Un accident de l’histoire, la découverte de l’infiltration d’un agent communiste de la RDA dans le proche entourage de Willy Brandt, propulsa le brillant second au premier rang.

Dans ce contexte postsoixante-huitard, cette promotion de la figure de proue de la « droite » du SPD, suivant avec réticences les audaces de son patron – l’ouverture à l’Est (Ostpolitik), libéralisme sur les questions de société – mit en rage les gauchistes ouest-allemands dont Willy Brandt était la figure tutélaire. Schmidt n’était pas un idéologue : on l’appelait « der Macher », celui qui fait par opposition aux discoureurs. Il était la parfaite incarnation du pilier social-démocrate du «  capitalisme rhénan », d’autant plus qu’il ne fut jamais sensible aux sirènes marxistes, à la différence de ses aînés au sein du parti, nés en politique sous la République de Weimar. «  Les profits d’aujourd’hui sont les investissements de demain, et les emplois d’après demain », cet adage lui tenait lieu de boussole lorsque Willy Brandt lui confia le ministère de l’Economie et des finances en 1973, en pleine tourmente de la crise pétrolière mondiale, annonciatrice de la fin des Trente glorieuses. Son combat sans merci contre le terrorisme de la Fraction armée rouge (RAF), notamment l’assaut contre les ravisseurs de l’avion de la Lufthansa à Mogadiscio, provoquant le suicide en prison des chefs de la « bande à Baader », lui valut l’opprobre des gauchistes français, Sartre et «  Libération » en tête, qui osa titrer « RAF-RFA : la guerre des monstres » pour relater ces événements dramatiques. Le pragmatisme et les leçons de l’Histoire l’incitèrent aussi à faire un usage modéré de la puissance économique allemande retrouvée, et à miser sur la construction européenne pour défendre les intérêts de son pays. Il préférait que les idées allemandes soient présentées à Bruxelles par «  son ami Valéry » plutôt que de tenter de les imposer lui-même. La vanité n’est jamais de bon conseil politique ! Schmidt était un Allemand du nord, et il cultivait cette image en portant fréquemment la « casquette Prince Eugène » couvre-chef emblématique des marins de Hambourg. Il ferraillait avec  ardeur et éloquence contre son principal adversaire, le « taureau bavarois Franz Josef Strauss », un remake politique et moderne du grand roman de  Thomas Mann Les Buddenbrooks. Il s’éclipsait régulièrement de la chancellerie de Bonn au temps du carnaval de la cité rhénane, car ces saturnales débridées et catholiques heurtaient ses principes nordiques et luthériens…

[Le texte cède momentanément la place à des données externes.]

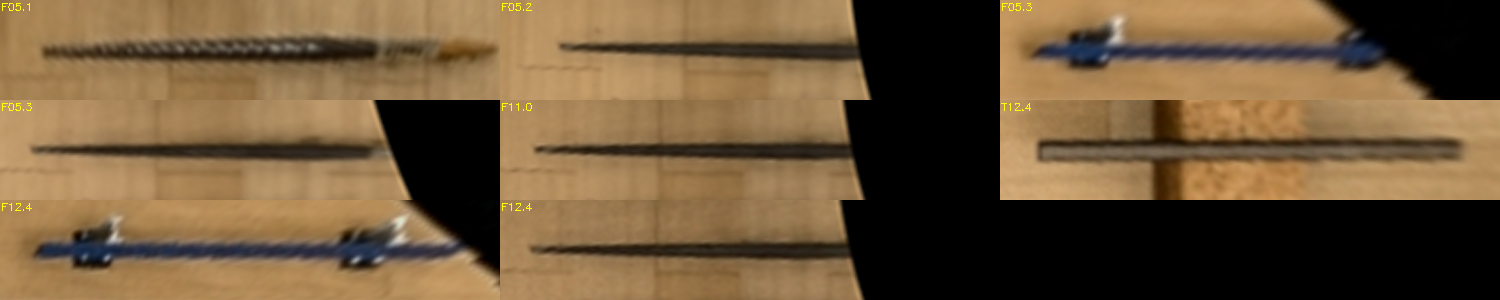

Sa chute, en 1982, est plus la conséquence de la prise de distance de son parti avec son action politique, notamment sa prise de position en faveur de l’installation des missiles de l’OTAN en RFA, que due à la désaffection populaire. C’est peut-être là le secret de l’immense popularité qui l’accompagna jusqu’à sa mort, bien qu’il n’eût pas été l’acteur de la grande affaire allemande, la chute du mur de Berlin et la réunification qui fut l’œuvre de son successeur Helmut Kohl, qu’il méprisait ouvertement, une de ses rares erreur de jugement. Valéry Giscard d’Estaing a salué la mémoire de son ami en le qualifiant de « meilleur chancelier de la RFA depuis Adenauer », en espérant, pour lui, une place symétrique dans l’histoire de France. Ce n’est pas gagné…

*Photo: Sipa. Numéro de reportage : AP21820139_000019.